The production of lithium perchlorate described in this paper involves the following two stages (Schumacher, 1960):

1. electrochemical oxidation of sodium-chlorate to sodium-perchlorate:

NaCl[O.sub.3] + [H.sub.2]O [right arrow] Na Cl[O.sub.4] + [H.sub.2][up arrow]

2. conversion of NaCl[O.sub.4] into LiCl[O.sub.4] according to the reaction:

NaCl[O.sub.4] + LiCl [right arrow] LiCl[O.sub.4] + NaCl

This work includes a detailed analysis of the equilibrium in the system of LiCl[O.sub.4]-NaCl-[H.sub.2]O; based on this equilibrium, feasible process pathways of lithium perchlorate crystallization are defined, feasible process structure is synthesized and basic parameters of the process are calculated by balancing the system.

The research into the process of crystallization in the system of LiCl[O.sub.4]-NACl-[H.sub.2]O

The equilibrium in the system of LiCl[O.sub.4]-NACl-[H.sub.2]O is shown in the equilibrium diagram in Figure 1 based on the facts on solubility given in Table 1. It refers to the range of temperatures between 2[degrees]C and 80[degrees]C.

By the electrolysis of sodium chlorate, sodium perchlorate is obtained; double exchange with LiCl results in the solution defined as the system of LiCl[O.sub.4]-NACl-[H.sub.2]O. The concentration ratio of lithium perchlorate and sodium chloride is constant and amounts to 1.82 (Schumacher, 1960; Jotanovic and Andric, 2010).

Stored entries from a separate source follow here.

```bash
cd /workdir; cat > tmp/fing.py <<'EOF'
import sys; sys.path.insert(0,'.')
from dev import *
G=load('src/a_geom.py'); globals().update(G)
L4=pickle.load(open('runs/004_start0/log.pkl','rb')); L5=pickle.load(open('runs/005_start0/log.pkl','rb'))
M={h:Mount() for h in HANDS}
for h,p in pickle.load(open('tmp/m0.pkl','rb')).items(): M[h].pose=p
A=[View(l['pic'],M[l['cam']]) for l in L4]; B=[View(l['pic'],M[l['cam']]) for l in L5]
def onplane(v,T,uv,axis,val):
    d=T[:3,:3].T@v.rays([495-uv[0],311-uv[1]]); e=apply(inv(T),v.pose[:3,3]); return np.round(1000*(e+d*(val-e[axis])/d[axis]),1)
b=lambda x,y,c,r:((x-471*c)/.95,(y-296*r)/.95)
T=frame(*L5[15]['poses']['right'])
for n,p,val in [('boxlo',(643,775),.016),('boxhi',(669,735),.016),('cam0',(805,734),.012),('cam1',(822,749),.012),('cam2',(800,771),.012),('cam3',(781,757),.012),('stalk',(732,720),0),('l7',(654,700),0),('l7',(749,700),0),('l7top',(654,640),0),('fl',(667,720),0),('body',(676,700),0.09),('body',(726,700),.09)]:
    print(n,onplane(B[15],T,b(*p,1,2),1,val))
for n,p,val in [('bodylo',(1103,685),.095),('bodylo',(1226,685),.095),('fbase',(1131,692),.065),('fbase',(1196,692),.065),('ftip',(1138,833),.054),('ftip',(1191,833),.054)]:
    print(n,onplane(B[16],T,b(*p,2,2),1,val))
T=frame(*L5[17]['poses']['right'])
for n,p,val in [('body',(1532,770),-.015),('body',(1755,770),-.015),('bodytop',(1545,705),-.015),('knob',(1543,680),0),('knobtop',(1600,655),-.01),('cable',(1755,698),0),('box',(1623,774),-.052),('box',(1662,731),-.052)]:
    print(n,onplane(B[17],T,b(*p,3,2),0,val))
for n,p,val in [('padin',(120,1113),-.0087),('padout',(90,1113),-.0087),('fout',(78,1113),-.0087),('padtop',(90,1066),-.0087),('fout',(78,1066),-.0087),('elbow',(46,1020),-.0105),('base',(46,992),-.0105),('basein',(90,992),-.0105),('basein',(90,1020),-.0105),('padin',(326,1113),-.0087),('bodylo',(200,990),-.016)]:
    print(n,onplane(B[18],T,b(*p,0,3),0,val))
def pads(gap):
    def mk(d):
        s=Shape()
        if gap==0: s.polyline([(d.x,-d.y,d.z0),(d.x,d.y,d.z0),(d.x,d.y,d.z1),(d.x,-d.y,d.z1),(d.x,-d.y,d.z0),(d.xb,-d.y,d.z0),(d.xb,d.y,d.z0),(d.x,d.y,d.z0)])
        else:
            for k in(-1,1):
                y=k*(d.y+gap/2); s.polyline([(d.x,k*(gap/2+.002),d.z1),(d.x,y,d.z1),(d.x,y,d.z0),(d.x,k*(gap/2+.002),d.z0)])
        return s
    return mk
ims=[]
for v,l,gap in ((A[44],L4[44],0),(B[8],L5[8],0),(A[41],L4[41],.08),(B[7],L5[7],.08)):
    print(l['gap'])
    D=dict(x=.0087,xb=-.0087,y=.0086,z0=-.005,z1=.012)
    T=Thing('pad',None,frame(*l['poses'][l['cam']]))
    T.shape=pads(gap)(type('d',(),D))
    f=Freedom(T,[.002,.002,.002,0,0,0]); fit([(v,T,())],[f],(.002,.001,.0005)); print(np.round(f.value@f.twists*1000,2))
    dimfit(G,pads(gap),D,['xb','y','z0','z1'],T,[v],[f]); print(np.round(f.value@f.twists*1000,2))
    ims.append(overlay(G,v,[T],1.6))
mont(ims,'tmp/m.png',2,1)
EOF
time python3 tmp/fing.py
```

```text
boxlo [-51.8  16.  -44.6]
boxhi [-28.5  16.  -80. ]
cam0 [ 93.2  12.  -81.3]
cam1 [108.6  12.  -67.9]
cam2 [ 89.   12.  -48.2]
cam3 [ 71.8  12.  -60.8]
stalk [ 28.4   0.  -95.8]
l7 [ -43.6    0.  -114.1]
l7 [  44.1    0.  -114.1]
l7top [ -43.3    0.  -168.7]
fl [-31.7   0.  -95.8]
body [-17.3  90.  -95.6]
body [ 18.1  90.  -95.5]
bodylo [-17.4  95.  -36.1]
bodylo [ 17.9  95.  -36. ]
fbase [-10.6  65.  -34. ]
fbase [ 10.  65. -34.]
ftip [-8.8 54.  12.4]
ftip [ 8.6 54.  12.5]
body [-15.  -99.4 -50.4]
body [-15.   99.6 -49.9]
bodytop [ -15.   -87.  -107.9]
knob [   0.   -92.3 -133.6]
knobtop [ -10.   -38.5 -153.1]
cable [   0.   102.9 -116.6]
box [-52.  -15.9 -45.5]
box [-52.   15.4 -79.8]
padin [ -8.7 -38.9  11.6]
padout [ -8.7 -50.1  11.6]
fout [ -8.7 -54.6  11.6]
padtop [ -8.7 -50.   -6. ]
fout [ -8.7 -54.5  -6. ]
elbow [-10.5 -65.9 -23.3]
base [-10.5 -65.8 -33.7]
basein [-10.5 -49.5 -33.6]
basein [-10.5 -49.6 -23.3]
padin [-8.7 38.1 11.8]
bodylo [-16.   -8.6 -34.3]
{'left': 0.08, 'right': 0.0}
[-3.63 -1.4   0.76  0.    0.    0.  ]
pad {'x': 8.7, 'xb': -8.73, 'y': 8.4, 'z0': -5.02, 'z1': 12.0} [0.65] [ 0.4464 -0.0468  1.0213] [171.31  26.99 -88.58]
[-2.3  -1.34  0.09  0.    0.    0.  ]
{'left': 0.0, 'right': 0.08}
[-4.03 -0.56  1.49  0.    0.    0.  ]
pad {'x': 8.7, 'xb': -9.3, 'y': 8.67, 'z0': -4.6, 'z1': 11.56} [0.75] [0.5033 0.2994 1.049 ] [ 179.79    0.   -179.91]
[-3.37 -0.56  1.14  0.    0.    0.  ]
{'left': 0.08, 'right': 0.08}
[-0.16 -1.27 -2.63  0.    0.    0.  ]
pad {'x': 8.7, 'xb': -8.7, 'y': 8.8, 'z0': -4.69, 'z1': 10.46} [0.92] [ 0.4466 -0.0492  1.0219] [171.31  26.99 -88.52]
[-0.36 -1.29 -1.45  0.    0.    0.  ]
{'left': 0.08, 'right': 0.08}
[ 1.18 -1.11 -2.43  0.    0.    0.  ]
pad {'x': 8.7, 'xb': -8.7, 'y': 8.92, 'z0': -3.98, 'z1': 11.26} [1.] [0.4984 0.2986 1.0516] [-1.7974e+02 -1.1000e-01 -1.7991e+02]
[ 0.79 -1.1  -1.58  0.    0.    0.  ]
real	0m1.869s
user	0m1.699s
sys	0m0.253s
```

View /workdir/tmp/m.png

Therefore, depending on the concentration of sodium perchlorate that can be achieved in the process of electrolysis (600-1000 g/l NaCl[O.sub.4]), different concentrations of LiCl[O.sub.4] and NaCl can be obtained; however they always lie on the 0-X vector of the equilibrium diagram, Figure 2.

[FIGURE 1 OMITTED]

[FIGURE 2 OMITTED]

The observation of crystallization area of certain salts in the equilibrium diagram leads to the conclusion that, considering the concentration of LiCl[O.sub.4] and NaCl in the system of LiCl[O.sub.4]-NACl-[H.sub.2]O, the points 1', 1"..., which characterize the concentration of salts in the system, lie in NaCl crystallization area. This is very important for determining the process paths and process structure of the crystallization of lithium perchlorate from this system.

If we consider the equilibrium of the LiCl[O.sub.4]-NACl-[H.sub.2]O system as well as the facts that were previously established and which refer to the concentration of the system of LiCl[O.sub.4]-NaCl-[H.sub.2]O as the starting point for the crystallization of lithium perchlorate, we conclude that the process of crystallization should be performed at two isotherms at the minimum. The upper isotherm should not be at the excess of 95[degrees]C, since the aim is to produce LiCl[O.sub.4]*3[H.sub.2]0 (lithium perchlorate trihydrate) which releases its crystal water at 95[degrees]C.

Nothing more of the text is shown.